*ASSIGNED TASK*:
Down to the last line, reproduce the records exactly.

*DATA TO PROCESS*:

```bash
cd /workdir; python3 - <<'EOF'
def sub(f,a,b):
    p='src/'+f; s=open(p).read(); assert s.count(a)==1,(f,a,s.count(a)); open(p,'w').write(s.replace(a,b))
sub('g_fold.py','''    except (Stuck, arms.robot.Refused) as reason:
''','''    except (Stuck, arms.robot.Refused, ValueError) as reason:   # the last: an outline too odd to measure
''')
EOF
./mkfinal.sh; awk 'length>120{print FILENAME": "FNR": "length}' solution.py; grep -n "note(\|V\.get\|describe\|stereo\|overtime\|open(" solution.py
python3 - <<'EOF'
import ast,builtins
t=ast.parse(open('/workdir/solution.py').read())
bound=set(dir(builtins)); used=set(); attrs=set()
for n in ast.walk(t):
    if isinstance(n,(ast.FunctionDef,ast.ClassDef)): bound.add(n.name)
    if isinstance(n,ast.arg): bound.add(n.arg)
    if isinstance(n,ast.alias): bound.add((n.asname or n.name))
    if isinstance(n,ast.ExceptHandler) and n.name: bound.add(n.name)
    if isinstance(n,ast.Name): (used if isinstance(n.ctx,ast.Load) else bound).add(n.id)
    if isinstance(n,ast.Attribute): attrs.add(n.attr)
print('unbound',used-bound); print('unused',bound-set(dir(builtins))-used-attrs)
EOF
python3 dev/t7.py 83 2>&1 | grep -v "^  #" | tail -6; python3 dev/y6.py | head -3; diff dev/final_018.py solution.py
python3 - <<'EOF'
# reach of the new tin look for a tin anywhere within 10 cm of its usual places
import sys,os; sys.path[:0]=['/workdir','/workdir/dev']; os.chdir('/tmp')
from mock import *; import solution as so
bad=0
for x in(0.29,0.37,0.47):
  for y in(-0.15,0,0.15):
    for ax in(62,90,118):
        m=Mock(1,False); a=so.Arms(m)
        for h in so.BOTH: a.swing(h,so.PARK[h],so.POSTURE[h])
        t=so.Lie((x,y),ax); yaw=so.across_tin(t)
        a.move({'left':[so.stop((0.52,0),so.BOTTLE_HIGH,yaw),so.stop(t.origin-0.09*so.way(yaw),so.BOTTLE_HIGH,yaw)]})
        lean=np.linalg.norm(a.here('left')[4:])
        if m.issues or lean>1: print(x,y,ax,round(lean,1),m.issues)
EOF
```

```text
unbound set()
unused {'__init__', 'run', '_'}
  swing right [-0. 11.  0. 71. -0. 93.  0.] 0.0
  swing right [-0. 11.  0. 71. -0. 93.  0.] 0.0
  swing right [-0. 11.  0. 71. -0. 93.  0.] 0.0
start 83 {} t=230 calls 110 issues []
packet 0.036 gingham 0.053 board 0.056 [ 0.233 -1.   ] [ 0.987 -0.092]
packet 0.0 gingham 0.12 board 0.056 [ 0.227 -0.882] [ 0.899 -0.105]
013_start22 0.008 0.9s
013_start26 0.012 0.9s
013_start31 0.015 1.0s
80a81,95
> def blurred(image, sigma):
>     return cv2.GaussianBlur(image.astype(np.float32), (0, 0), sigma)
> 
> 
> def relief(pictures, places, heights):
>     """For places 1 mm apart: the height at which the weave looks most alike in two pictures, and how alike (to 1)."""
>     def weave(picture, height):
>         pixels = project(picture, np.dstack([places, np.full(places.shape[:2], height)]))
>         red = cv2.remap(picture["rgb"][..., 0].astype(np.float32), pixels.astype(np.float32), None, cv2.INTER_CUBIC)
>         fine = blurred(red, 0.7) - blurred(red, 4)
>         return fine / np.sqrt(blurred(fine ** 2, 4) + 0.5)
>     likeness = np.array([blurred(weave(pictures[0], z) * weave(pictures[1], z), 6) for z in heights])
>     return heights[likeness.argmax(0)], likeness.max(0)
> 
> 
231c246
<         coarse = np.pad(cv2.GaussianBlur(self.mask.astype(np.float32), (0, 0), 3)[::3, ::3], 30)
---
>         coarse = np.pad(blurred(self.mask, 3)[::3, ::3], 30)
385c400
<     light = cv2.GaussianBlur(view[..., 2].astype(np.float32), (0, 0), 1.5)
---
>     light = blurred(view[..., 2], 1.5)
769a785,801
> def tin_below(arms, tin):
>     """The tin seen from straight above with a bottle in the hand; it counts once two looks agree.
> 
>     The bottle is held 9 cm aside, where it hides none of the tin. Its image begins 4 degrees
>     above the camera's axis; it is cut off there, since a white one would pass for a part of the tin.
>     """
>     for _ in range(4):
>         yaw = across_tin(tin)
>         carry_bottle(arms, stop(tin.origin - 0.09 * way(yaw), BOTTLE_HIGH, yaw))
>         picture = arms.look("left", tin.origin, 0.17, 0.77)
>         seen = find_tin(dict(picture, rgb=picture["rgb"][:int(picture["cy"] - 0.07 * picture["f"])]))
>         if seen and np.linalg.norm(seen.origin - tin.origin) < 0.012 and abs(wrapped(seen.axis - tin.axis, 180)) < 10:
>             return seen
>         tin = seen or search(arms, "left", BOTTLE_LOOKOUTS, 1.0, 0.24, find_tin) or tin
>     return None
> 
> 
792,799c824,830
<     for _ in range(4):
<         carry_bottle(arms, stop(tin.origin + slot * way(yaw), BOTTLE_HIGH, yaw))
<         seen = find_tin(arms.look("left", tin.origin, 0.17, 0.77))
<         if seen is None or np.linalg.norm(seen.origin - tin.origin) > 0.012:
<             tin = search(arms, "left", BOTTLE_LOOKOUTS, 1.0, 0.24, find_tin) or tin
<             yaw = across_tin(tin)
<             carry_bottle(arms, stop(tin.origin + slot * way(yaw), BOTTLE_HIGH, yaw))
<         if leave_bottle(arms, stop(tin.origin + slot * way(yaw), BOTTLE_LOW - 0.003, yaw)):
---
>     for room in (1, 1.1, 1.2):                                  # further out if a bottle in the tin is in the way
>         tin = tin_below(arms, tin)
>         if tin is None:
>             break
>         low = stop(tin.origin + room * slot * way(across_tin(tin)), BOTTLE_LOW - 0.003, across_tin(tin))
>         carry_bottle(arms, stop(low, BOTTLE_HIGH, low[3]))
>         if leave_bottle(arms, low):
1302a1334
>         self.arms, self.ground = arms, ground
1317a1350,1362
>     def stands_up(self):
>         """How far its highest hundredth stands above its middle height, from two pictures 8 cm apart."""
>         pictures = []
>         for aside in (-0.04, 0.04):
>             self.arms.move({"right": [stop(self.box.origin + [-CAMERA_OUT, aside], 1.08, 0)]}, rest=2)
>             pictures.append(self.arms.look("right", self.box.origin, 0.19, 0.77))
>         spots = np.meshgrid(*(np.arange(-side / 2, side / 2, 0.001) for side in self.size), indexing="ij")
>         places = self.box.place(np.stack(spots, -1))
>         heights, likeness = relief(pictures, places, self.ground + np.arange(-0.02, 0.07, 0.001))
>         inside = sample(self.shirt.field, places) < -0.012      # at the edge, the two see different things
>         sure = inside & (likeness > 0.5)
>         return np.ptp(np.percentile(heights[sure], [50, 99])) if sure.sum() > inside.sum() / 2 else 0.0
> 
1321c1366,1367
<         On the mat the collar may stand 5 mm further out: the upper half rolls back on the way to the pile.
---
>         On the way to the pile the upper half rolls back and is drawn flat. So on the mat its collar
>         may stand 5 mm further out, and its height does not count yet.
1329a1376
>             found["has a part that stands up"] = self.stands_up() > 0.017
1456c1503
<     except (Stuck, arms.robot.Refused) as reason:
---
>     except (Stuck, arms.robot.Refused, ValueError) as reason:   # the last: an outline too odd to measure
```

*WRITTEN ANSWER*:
```bash
cd /workdir; python3 - <<'EOF'
def sub(f,a,b):
    p='src/'+f; s=open(p).read(); assert s.count(a)==1,(f,a,s.count(a)); open(p,'w').write(s.replace(a,b))
sub('g_fold.py','''    except (Stuck, arms.robot.Refused) as reason:
''','''    except (Stuck, arms.robot.Refused, ValueError) as reason:   # the last: an outline too odd to measure
''')
EOF
./mkfinal.sh; awk 'length>120{print FILENAME": "FNR": "length}' solution.py; grep -n "note(\|V\.get\|describe\|stereo\|overtime\|open(" solution.py
python3 - <<'EOF'
import ast,builtins
t=ast.parse(open('/workdir/solution.py').read())
bound=set(dir(builtins)); used=set(); attrs=set()
for n in ast.walk(t):
    if isinstance(n,(ast.FunctionDef,ast.ClassDef)): bound.add(n.name)
    if isinstance(n,ast.arg): bound.add(n.arg)
    if isinstance(n,ast.alias): bound.add((n.asname or n.name))
    if isinstance(n,ast.ExceptHandler) and n.name: bound.add(n.name)
    if isinstance(n,ast.Name): (used if isinstance(n.ctx,ast.Load) else bound).add(n.id)
    if isinstance(n,ast.Attribute): attrs.add(n.attr)
print('unbound',used-bound); print('unused',bound-set(dir(builtins))-used-attrs)
EOF
python3 dev/t7.py 83 2>&1 | grep -v "^  #" | tail -6; python3 dev/y6.py | head -3; diff dev/final_018.py solution.py
python3 - <<'EOF'
# reach of the new tin look for a tin anywhere within 10 cm of its usual places
import sys,os; sys.path[:0]=['/workdir','/workdir/dev']; os.chdir('/tmp')
from mock import *; import solution as so
bad=0
for x in(0.29,0.37,0.47):
  for y in(-0.15,0,0.15):
    for ax in(62,90,118):
        m=Mock(1,False); a=so.Arms(m)
        for h in so.BOTH: a.swing(h,so.PARK[h],so.POSTURE[h])
        t=so.Lie((x,y),ax); yaw=so.across_tin(t)
        a.move({'left':[so.stop((0.52,0),so.BOTTLE_HIGH,yaw),so.stop(t.origin-0.09*so.way(yaw),so.BOTTLE_HIGH,yaw)]})
        lean=np.linalg.norm(a.here('left')[4:])
        if m.issues or lean>1: print(x,y,ax,round(lean,1),m.issues)
EOF
```

```text
unbound set()
unused {'__init__', 'run', '_'}
  swing right [-0. 11.  0. 71. -0. 93.  0.] 0.0
  swing right [-0. 11.  0. 71. -0. 93.  0.] 0.0
  swing right [-0. 11.  0. 71. -0. 93.  0.] 0.0
start 83 {} t=230 calls 110 issues []
packet 0.036 gingham 0.053 board 0.056 [ 0.233 -1.   ] [ 0.987 -0.092]
packet 0.0 gingham 0.12 board 0.056 [ 0.227 -0.882] [ 0.899 -0.105]
013_start22 0.008 0.9s
013_start26 0.012 0.9s
013_start31 0.015 1.0s
80a81,95
> def blurred(image, sigma):
>     return cv2.GaussianBlur(image.astype(np.float32), (0, 0), sigma)
> 
> 
> def relief(pictures, places, heights):
>     """For places 1 mm apart: the height at which the weave looks most alike in two pictures, and how alike (to 1)."""
>     def weave(picture, height):
>         pixels = project(picture, np.dstack([places, np.full(places.shape[:2], height)]))
>         red = cv2.remap(picture["rgb"][..., 0].astype(np.float32), pixels.astype(np.float32), None, cv2.INTER_CUBIC)
>         fine = blurred(red, 0.7) - blurred(red, 4)
>         return fine / np.sqrt(blurred(fine ** 2, 4) + 0.5)
>     likeness = np.array([blurred(weave(pictures[0], z) * weave(pictures[1], z), 6) for z in heights])
>     return heights[likeness.argmax(0)], likeness.max(0)
> 
> 
231c246
<         coarse = np.pad(cv2.GaussianBlur(self.mask.astype(np.float32), (0, 0), 3)[::3, ::3], 30)
---
>         coarse = np.pad(blurred(self.mask, 3)[::3, ::3], 30)
385c400
<     light = cv2.GaussianBlur(view[..., 2].astype(np.float32), (0, 0), 1.5)
---
>     light = blurred(view[..., 2], 1.5)
769a785,801
> def tin_below(arms, tin):
>     """The tin seen from straight above with a bottle in the hand; it counts once two looks agree.
> 
>     The bottle is held 9 cm aside, where it hides none of the tin. Its image begins 4 degrees
>     above the camera's axis; it is cut off there, since a white one would pass for a part of the tin.
>     """
>     for _ in range(4):
>         yaw = across_tin(tin)
>         carry_bottle(arms, stop(tin.origin - 0.09 * way(yaw), BOTTLE_HIGH, yaw))
>         picture = arms.look("left", tin.origin, 0.17, 0.77)
>         seen = find_tin(dict(picture, rgb=picture["rgb"][:int(picture["cy"] - 0.07 * picture["f"])]))
>         if seen and np.linalg.norm(seen.origin - tin.origin) < 0.012 and abs(wrapped(seen.axis - tin.axis, 180)) < 10:
>             return seen
>         tin = seen or search(arms, "left", BOTTLE_LOOKOUTS, 1.0, 0.24, find_tin) or tin
>     return None
> 
> 
792,799c824,830
<     for _ in range(4):
<         carry_bottle(arms, stop(tin.origin + slot * way(yaw), BOTTLE_HIGH, yaw))
<         seen = find_tin(arms.look("left", tin.origin, 0.17, 0.77))
<         if seen is None or np.linalg.norm(seen.origin - tin.origin) > 0.012:
<             tin = search(arms, "left", BOTTLE_LOOKOUTS, 1.0, 0.24, find_tin) or tin
<             yaw = across_tin(tin)
<             carry_bottle(arms, stop(tin.origin + slot * way(yaw), BOTTLE_HIGH, yaw))
<         if leave_bottle(arms, stop(tin.origin + slot * way(yaw), BOTTLE_LOW - 0.003, yaw)):
---
>     for room in (1, 1.1, 1.2):                                  # further out if a bottle in the tin is in the way
>         tin = tin_below(arms, tin)
>         if tin is None:
>             break
>         low = stop(tin.origin + room * slot * way(across_tin(tin)), BOTTLE_LOW - 0.003, across_tin(tin))
>         carry_bottle(arms, stop(low, BOTTLE_HIGH, low[3]))
>         if leave_bottle(arms, low):
1302a1334
>         self.arms, self.ground = arms, ground
1317a1350,1362
>     def stands_up(self):
>         """How far its highest hundredth stands above its middle height, from two pictures 8 cm apart."""
>         pictures = []
>         for aside in (-0.04, 0.04):
>             self.arms.move({"right": [stop(self.box.origin + [-CAMERA_OUT, aside], 1.08, 0)]}, rest=2)
>             pictures.append(self.arms.look("right", self.box.origin, 0.19, 0.77))
>         spots = np.meshgrid(*(np.arange(-side / 2, side / 2, 0.001) for side in self.size), indexing="ij")
>         places = self.box.place(np.stack(spots, -1))
>         heights, likeness = relief(pictures, places, self.ground + np.arange(-0.02, 0.07, 0.001))
>         inside = sample(self.shirt.field, places) < -0.012      # at the edge, the two see different things
>         sure = inside & (likeness > 0.5)
>         return np.ptp(np.percentile(heights[sure], [50, 99])) if sure.sum() > inside.sum() / 2 else 0.0
> 
1321c1366,1367
<         On the mat the collar may stand 5 mm further out: the upper half rolls back on the way to the pile.
---
>         On the way to the pile the upper half rolls back and is drawn flat. So on the mat its collar
>         may stand 5 mm further out, and its height does not count yet.
1329a1376
>             found["has a part that stands up"] = self.stands_up() > 0.017
1456c1503
<     except (Stuck, arms.robot.Refused) as reason:
---
>     except (Stuck, arms.robot.Refused, ValueError) as reason:   # the last: an outline too odd to measure
```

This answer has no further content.